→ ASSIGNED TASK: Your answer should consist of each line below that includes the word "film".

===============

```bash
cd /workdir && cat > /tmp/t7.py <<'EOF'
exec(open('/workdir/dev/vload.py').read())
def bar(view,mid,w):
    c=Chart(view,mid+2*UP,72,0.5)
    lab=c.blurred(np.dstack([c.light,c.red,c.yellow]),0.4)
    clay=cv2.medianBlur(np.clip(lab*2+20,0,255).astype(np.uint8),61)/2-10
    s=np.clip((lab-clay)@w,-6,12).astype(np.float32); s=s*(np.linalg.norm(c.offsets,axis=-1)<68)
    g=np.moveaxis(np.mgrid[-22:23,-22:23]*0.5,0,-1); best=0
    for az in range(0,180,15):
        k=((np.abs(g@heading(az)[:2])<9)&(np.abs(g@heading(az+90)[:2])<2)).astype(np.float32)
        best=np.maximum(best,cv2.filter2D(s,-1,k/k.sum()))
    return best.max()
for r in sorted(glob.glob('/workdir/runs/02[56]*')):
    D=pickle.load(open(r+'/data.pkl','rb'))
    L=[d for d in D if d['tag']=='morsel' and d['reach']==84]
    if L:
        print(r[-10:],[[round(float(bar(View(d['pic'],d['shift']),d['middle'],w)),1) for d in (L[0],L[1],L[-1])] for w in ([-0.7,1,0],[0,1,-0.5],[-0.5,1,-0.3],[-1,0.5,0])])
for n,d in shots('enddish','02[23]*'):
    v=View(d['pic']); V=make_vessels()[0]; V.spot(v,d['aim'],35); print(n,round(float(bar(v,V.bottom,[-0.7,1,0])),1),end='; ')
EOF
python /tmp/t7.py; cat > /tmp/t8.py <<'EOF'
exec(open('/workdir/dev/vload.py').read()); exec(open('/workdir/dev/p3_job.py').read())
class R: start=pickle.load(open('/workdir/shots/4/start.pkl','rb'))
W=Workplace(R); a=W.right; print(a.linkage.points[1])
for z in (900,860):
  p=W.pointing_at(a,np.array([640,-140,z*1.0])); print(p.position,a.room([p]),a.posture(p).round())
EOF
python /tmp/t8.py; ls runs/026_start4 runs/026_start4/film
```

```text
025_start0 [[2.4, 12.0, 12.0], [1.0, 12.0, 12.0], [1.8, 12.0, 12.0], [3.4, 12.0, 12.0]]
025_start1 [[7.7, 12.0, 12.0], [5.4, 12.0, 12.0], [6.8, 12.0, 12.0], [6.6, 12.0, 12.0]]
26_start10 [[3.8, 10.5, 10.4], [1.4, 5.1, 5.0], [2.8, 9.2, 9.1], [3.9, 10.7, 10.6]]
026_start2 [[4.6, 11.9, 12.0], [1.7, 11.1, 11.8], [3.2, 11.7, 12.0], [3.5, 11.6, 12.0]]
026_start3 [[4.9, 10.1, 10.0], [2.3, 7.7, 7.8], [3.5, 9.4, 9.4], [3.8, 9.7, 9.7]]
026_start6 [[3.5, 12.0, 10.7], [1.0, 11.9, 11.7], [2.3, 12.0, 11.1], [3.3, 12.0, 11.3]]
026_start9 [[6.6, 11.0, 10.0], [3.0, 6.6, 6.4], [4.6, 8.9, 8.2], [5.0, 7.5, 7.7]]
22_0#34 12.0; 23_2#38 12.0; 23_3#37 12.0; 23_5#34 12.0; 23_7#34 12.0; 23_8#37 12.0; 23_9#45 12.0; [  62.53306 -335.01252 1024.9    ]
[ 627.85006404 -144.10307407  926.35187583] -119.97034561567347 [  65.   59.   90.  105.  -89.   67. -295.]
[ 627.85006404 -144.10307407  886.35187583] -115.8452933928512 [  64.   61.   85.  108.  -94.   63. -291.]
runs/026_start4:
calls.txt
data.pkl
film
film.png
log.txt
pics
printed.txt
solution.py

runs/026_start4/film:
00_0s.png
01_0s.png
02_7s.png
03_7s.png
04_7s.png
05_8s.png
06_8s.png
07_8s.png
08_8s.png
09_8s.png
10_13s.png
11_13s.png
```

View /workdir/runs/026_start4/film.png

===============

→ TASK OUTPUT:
python /tmp/t8.py; ls runs/026_start4 runs/026_start4/film
film
film.png
runs/026_start4/film:
View /workdir/runs/026_start4/film.png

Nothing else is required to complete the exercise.